DAZNで観戦していましたが、選手たちはゼロに抑えつつ、最後まで集中して勝ちを目指していました。後半、相手のオフサイドにはなりましたが、守備では最後まで体を投げ出して、想いが伝わってきたんですよね。ひとりひとりが勝利への渇望を前面にしていて、それは見ている方々にも伝わったのではないでしょうか。

その渇望や姿勢は当たり前のベースとして。かつサッカーは、相手よりも得点を取らなければ勝てないスポーツです。繰り返しですが、そこからどうやって攻撃で点を取るかにフォーカスを当てられたら、みんなが前向きに向かっていけるんじゃないかと思います。

勝点1は必死で手にしたもの

次節はホームでFC岐阜との対戦。岐阜も18位で、いま両チームとの難しい状況にありますね。当然相手も強い決意で乗り込んでくると思いますが、愛媛戦のように、ひとりひとりが強い想いを前提にプレーを続けられれば。必ず岐阜は焦ってくると思いますし、ちょっとしたチャンスが増えてくると思います。岐阜戦は、残り試合で浮上するためのきっかけになり得る。そのためにも、選手自身の取り組みが必要ですし、期待したいですね。

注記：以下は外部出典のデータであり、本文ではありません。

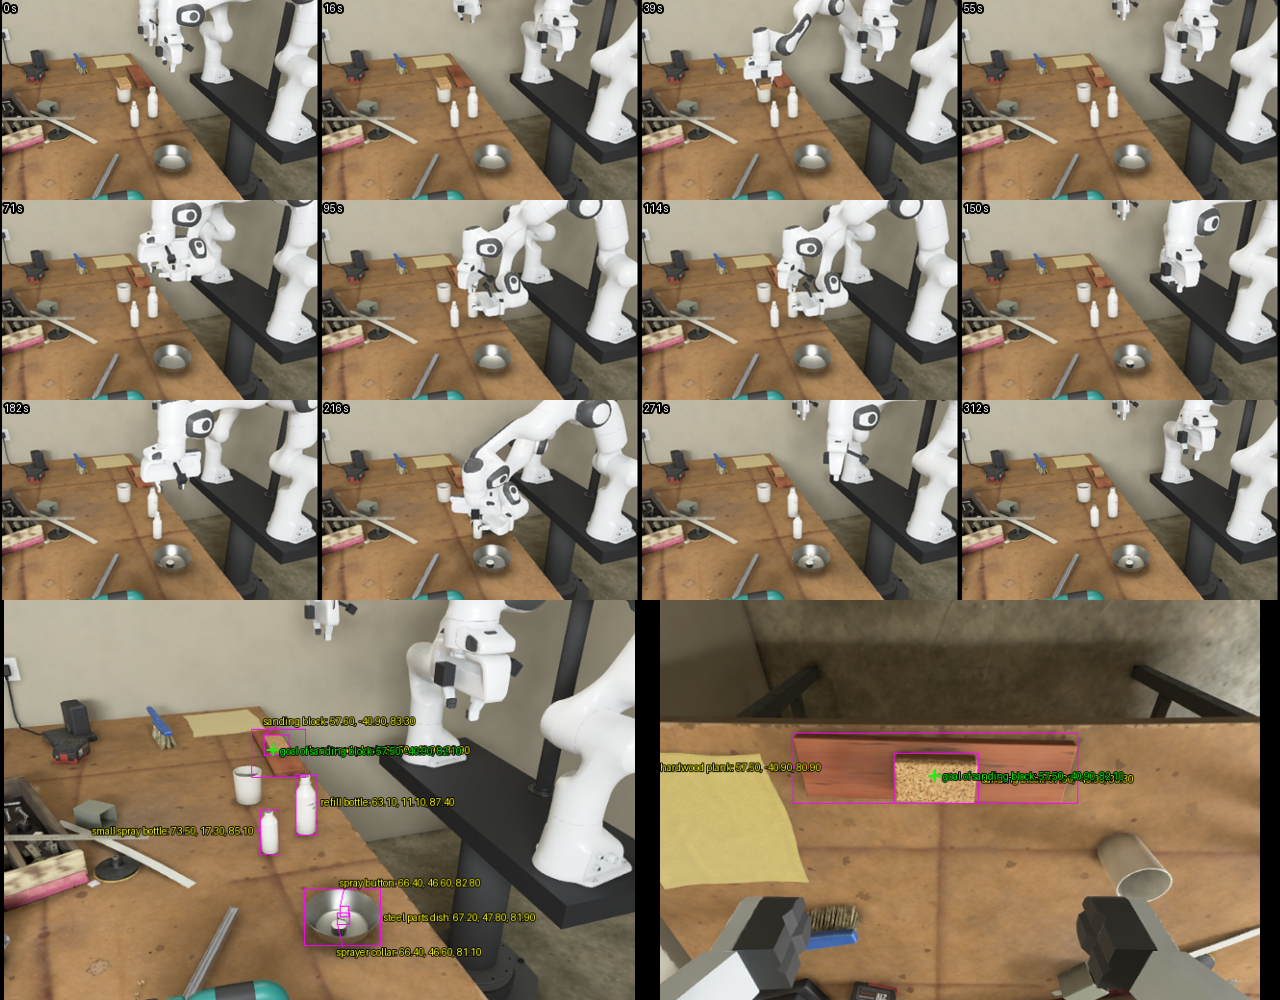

勝点1。サポーターの皆さんからすれば、僕らもそうですが、「物足りない」思いはあります。でも、選手たちは本当に楽ではない状況で、必死で手にしたものです。苦しい中で、半歩でも進むことができた。色々な人を前向きな気持ちにしてくれたと思うので、勢いを最大限に活かして、岐阜戦に向かっていきましょう。